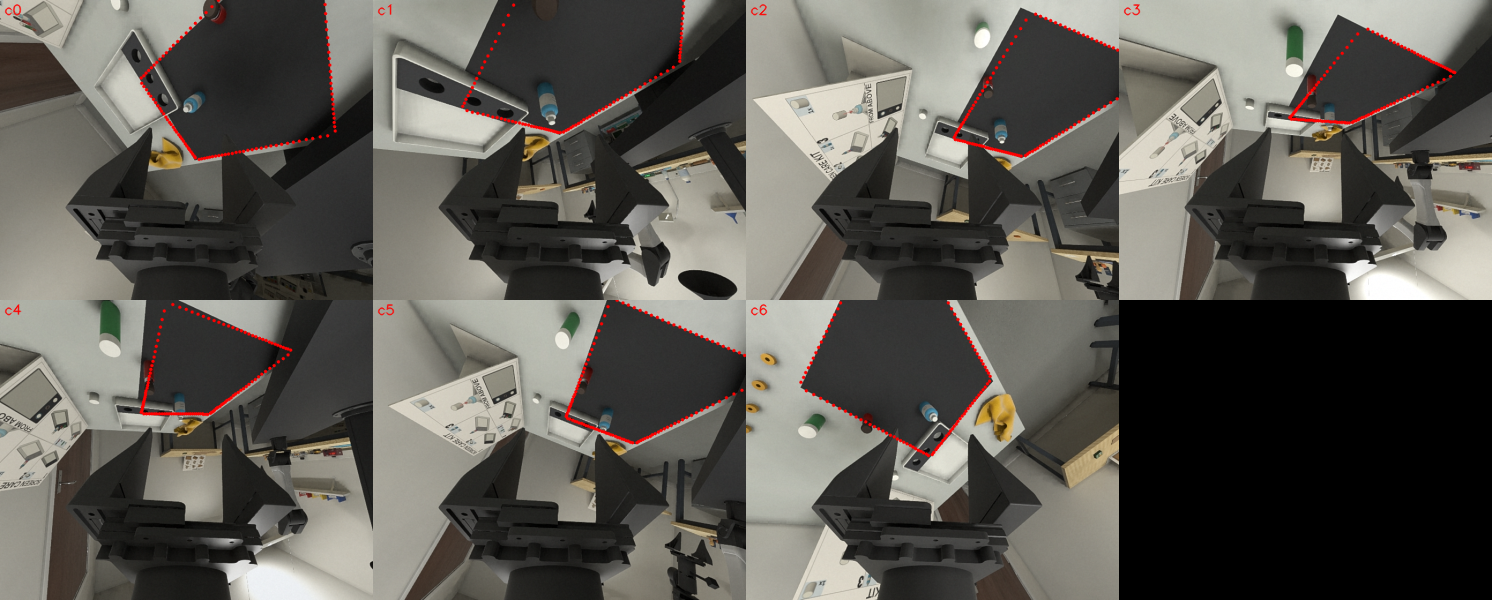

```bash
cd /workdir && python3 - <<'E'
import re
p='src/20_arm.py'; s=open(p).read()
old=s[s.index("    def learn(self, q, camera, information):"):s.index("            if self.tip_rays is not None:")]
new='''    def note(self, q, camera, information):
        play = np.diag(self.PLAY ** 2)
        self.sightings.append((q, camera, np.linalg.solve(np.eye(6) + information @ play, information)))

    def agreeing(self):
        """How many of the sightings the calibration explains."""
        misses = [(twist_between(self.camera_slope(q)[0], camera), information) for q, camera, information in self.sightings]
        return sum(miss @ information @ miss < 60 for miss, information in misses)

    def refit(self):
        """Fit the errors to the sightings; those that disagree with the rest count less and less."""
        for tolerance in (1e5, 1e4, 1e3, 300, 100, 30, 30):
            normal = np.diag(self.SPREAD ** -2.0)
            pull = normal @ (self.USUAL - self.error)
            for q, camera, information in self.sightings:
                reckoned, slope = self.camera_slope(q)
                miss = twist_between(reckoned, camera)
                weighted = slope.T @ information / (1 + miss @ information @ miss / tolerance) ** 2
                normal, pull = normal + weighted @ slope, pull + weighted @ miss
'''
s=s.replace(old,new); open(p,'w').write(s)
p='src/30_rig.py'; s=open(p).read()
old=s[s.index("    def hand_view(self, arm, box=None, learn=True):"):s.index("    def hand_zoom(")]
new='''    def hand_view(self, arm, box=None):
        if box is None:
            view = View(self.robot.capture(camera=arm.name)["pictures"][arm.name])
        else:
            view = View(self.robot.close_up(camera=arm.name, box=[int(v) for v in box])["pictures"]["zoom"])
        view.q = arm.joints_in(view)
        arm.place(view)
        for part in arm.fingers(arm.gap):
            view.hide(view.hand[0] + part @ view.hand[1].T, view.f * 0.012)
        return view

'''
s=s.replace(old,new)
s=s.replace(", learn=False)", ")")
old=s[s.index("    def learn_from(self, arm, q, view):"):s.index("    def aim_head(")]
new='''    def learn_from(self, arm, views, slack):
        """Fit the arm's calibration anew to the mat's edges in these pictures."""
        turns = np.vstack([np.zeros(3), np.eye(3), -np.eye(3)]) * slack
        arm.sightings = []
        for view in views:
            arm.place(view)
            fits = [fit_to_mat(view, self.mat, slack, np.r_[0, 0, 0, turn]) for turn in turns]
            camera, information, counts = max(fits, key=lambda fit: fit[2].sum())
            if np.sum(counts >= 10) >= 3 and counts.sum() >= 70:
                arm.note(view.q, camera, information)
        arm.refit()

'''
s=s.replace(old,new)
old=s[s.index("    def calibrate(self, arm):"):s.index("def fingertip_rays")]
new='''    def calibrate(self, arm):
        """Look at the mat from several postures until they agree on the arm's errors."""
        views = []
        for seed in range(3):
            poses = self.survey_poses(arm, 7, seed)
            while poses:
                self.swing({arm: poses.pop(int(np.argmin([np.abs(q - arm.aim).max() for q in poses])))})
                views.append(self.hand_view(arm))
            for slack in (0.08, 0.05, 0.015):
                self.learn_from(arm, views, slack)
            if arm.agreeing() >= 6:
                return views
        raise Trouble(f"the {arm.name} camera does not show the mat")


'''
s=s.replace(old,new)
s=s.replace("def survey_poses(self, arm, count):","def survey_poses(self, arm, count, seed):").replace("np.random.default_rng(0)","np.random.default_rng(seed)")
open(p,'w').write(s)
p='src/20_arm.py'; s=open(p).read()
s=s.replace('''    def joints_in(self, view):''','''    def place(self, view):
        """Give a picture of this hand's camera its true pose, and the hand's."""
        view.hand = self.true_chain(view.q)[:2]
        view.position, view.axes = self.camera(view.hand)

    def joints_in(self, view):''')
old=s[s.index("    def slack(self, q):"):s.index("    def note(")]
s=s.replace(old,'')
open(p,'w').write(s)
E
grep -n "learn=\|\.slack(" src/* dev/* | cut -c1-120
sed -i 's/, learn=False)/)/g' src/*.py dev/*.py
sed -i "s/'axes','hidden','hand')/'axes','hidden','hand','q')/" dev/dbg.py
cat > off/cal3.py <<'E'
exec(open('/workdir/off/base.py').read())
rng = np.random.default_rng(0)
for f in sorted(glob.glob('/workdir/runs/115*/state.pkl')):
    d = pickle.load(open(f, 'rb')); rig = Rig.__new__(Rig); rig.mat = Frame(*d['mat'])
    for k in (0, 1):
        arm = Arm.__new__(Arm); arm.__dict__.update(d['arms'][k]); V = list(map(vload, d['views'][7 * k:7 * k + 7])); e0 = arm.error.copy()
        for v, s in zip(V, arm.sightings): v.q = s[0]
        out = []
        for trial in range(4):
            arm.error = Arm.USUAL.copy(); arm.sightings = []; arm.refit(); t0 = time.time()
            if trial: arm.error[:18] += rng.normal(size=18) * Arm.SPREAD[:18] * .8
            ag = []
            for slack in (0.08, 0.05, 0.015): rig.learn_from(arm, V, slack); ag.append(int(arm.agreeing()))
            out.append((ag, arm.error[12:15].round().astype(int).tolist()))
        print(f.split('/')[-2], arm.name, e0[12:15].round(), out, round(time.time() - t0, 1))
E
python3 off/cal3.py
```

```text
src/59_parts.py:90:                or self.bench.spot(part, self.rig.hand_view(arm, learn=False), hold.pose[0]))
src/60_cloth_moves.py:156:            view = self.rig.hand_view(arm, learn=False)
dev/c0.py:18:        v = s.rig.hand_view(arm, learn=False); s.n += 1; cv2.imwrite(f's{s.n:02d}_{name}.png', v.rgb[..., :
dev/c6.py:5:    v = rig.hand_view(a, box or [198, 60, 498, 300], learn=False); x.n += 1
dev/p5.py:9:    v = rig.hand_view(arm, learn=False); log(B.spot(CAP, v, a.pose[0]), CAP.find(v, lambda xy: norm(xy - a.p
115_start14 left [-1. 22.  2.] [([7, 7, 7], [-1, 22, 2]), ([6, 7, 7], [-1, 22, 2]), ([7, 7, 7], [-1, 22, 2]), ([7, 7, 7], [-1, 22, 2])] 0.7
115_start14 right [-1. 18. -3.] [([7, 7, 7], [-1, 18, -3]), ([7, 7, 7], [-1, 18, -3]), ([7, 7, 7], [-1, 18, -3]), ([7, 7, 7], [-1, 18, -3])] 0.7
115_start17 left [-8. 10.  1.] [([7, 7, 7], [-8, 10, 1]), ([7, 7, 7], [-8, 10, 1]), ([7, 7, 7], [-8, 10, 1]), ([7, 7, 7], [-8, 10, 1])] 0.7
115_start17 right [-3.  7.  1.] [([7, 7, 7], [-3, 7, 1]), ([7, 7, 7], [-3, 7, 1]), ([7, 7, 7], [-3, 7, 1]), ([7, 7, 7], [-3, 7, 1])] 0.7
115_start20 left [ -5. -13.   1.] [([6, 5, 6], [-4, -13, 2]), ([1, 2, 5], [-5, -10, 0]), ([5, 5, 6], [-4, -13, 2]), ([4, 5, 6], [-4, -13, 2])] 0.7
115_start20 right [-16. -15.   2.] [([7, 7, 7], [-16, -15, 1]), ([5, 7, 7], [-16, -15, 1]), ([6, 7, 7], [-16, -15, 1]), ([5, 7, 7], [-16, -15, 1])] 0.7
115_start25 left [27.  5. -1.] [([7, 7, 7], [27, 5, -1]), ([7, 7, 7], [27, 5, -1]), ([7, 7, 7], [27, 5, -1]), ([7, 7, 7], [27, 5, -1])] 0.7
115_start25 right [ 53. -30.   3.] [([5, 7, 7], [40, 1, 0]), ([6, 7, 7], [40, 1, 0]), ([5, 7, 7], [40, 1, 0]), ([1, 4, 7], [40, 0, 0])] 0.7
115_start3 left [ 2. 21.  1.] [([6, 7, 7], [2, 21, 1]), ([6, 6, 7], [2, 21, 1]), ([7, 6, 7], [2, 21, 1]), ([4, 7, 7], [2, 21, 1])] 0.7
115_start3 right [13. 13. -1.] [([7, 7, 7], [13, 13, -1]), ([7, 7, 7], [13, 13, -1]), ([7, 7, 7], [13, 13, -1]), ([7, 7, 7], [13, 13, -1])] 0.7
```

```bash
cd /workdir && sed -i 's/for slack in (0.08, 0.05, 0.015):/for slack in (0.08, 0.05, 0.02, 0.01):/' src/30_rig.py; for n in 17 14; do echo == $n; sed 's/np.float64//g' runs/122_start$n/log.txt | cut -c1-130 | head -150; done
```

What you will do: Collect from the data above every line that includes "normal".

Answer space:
            normal = np.diag(self.SPREAD ** -2.0)
            pull = normal @ (self.USUAL - self.error)
                normal, pull = normal + weighted @ slope, pull + weighted @ miss
            if trial: arm.error[:18] += rng.normal(size=18) * Arm.SPREAD[:18] * .8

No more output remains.